In this case, the plaintiff treated with several different physicians in an effort to root out the cause of his overwhelming fatigue. He first complained to his family physician Daniel T. Webb, D.O.; he was referred to neurologist Gregory J. Dardas, M.D.; he saw sleep specialist and neurologist John M. Buday, M.D.; he was examined by cardiologist Edward Conley, D.O.; he treated with family practitioners David Brown, D.O., F.C. Stevens, D.O., and G.O. Arcay, M.D.; he was tested at the request of rheumatologist Penput Tangsintanopas, M.D.; and he was treated and diagnosed by physiatrist Carol van der Harst, M.D. The cause of the plaintiff's symptoms were somewhat elusive, but after a series of medical tests the plaintiff was diagnosed with chronic fatigue syndrom by Drs. Webb, Dardus, and Connolly, as noted by psychologist Robert Plummer, Ph.D., who examined the plaintiff at the request of the disability Determination Program. See tr. at 265.

Dr. van der Harst also diagnosed CFS, although she acknowledged that the plaintiff was one or two symptoms short of the "working case definition" for the disease published by the Center for Disease Control, which also noted that "all of [the symptoms] need not be present to fulfill the diagnosis or definition." Tr. at 295-97. She completed several questionnaires on July 13, 1998 relating to the plaintiff's functional limitations. She noted that the plaintiff's CFS symptomatology of pain, fatigue and irritability had existed for fourteen months, he was treated with Elavil but suffered side effects, he was unable to perform activities involving concentration or reliability at least fifty percent of the working day because of his incapacitating pain and fatigue, and his CFS was a medically determinable impairment that reasonably could be expected to produce disabling fatigue. Tr. at 289-97. She also opined that the plaintiff's endurance over a work day consisted of two hours, and that he had to lie down or rest for substantial periods of time during the day to obtain relief from pain and fatigue. Tr. at 291.

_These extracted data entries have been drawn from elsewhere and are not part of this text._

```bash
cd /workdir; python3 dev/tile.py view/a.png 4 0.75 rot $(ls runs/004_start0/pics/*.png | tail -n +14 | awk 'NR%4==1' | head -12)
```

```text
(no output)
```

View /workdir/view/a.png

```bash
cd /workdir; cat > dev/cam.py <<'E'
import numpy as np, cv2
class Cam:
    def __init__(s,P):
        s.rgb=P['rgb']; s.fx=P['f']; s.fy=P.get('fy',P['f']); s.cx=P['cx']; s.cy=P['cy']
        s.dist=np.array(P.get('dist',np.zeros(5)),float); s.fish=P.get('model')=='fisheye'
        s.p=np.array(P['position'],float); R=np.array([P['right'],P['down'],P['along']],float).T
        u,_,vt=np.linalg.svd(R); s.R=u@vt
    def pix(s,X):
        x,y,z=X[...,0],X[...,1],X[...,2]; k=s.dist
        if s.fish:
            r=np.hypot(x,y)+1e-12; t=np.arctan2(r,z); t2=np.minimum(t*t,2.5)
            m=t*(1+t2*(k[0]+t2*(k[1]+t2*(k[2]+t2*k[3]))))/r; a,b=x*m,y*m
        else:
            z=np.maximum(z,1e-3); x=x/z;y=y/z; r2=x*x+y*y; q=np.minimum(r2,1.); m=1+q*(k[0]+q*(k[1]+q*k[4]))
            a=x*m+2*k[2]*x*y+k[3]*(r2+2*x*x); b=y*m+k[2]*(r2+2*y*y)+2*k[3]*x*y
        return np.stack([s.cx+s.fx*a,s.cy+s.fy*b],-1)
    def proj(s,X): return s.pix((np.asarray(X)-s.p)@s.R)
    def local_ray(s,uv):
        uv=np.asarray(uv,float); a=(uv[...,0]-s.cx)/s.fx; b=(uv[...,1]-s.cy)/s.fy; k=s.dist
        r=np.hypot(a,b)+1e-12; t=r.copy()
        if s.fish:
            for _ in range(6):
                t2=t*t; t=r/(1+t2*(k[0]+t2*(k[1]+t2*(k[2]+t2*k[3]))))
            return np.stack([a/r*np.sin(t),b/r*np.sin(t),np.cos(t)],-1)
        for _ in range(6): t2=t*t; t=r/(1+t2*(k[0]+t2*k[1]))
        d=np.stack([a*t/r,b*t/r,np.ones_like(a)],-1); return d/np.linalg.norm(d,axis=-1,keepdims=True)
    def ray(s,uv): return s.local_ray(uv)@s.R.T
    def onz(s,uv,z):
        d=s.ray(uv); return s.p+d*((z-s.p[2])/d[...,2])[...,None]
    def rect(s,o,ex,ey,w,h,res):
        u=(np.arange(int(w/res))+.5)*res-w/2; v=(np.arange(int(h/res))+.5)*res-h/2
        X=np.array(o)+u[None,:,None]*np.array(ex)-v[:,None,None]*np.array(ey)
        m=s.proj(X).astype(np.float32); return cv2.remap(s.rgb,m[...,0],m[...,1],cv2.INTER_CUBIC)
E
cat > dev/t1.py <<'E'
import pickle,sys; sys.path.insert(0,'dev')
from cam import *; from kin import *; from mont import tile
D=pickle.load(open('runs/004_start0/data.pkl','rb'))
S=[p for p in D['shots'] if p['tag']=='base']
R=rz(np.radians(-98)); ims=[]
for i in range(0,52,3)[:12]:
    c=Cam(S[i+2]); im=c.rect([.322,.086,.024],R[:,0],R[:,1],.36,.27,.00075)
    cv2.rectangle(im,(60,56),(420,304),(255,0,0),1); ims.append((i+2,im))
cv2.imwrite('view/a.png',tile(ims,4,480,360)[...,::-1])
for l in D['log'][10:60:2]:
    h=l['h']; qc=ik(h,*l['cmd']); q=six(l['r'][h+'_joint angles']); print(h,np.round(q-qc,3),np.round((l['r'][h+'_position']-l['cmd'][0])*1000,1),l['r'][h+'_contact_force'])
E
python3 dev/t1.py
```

If the ALJ had accepted Dr. van der Harst's opinion, he would have had to find the plaintiff disabled since the vocational expert was not able to identify any jobs that the plaintiff could perform that fit within those limitations. The ALJ rejected Dr. van der Harst's opinion however as unreliable. The ALJ initially noted that Dr. van der Harst first examined the plaintiff on May 7, 1998. He then observed:

Approximately six days after her examination, Dr. van der Harst filled out a medical assessment of ability to do work-related activities (Exhibit 7F). The undersigned finds that this report is not objectively valid as the claimant had not had any of the Cybex testing recommended to show his response to pre and post exercise challenge, response to treatment and the observations symptomatology when Dr. van der Harst particularly stated that his symptomatology would be expected to produce a significant and disabling degree of fatigue. While other objective testing had been negative other than for an occasional intermittent hypoglycemic episode, Dr. van der Harst's finding of chronic fatigue syndrome debilitating the claimant was not given any weight by the undersigned as it was in contradiction to her diagnosis of May 7, along with her examination that showed no significant deficits that would exclude the claimant from performing basic work activities ( 20 CFR 404.1527(d) (2a) and 20 CFR 416.927(d)(2)).

Tr. at 20.

Dr. van der Harst is a treating physician. The well-established general rule is that a treating physician's opinion should be given greater weight than those opinions of consultative physicians who are hired for the purpose of litigation and who examine the claimant only once. See Farris v. Sec'y of Health Human Servs., 773 F.2d 85, 90 (6th Cir. 1985). Moreover, if a treating physician's opinion is not contradicted, complete deference must be given to it. Walker v. Sec'y of Health Human Servs., 980 F.2d 1066, 1070 (6th Cir. 1992); King v. Heckler, 742 F.2d 968, 973 (6th Cir. 1984). See also Hardaway v. Sec'y of Health Human Servs., 823 F.2d 922, 927 (6th Cir. 1987) ("The expert opinions of a treating physician as to the existence of a disability are binding on the fact-finder unless contradicted by substantial evidence to the contrary."); Laskowski, 100 F. Supp. 2d at 484.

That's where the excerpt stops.